For the space shuttles alone, which carried astronauts from 1981 to 2011, there were 135 missions, and so Brenda has 135 different T-shirts.

But for Wednesday's launch, she has only one souvenir shirt for people: the Crew Dragon capsule is visible below an American flag, along with the two astronauts Doug Hurley and Bob Behnken, as well as the mission's NASA patch. But the SpaceX logo is nowhere to be seen.

And Mulberry has not a single SpaceX hat, keychain or poster in her store.

"I've respectfully asked permission, but I can't get it," she said.

She would have loved to add the Falcon 9 rocket to one of her best-sellers, a T-shirt emblazoned with photos of the four main rockets for the Mercury, Gemini and Apollo programs, as well as the shuttles.

But, she says, Falcon 9 belongs to SpaceX, not the American people.

- On the beaches -

Mulberry's T-shirt problem is a sign that the new space era, announced with great fanfare by NASA, won't have the same flavor as the previous one. Wednesday's launch is not the result of an entire nation's effort, but that of the genius and creativity of SpaceX founder, Elon Musk.

The unwieldy programs of the past employed thousands of small- and medium-sized space businesses -- everyone on the "space coast" knew someone involved in the Apollo missions or the shuttles.

But Musk built his rockets entirely in his own Los Angeles factory, with just a few thousand workers.

He's the one the geeks admire, seemingly more so than the two astronauts who'll be risking their lives on Wednesday.

"It's not like it was back in those days when everybody knew their original astronauts," said Rusty Fischer, a Port Canaveral icon. He owns the restaurant Rusty's, at the water's edge, with a distant view of the launch pads at Cape Canaveral and the Kennedy Space Center.

He has seen every astronaut launch since Alan Shepard, the first American in space. Astronauts would hang out at his previous restaurant, Bernard's Surf.

Still, Fischer is convinced that his restaurant and the surrounding beaches will be "jammed" on Wednesday, to watch Hurley and Behnken's flight.

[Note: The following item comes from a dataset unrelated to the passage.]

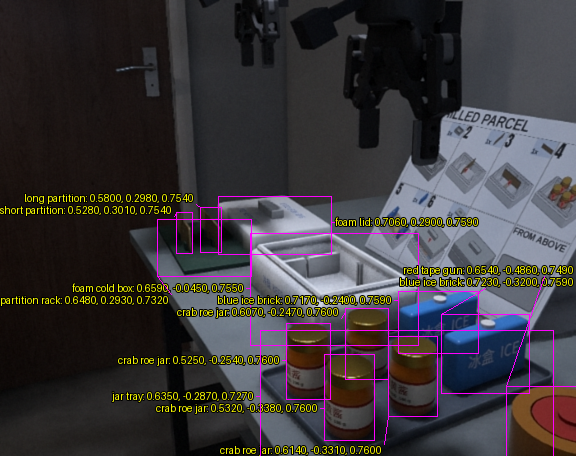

The long beaches used to fill with families to watch the shuttles lift off, right up until the last one in July 2011. Already, on Tuesday, there are tourists from Georgia, Indiana and San Francisco, not to mention the locals.

"The sheriff says let everybody in, and NASA says don't let anybody in, so I think the sheriff is going to win," said Fischer, amused.

("NASA has got their guidelines, and I got mine," the local sheriff said.)

As for souvenirs, the tourists can't even count on SpaceX's online store: there's still no merchandise to commemorate the company's greatest achievement.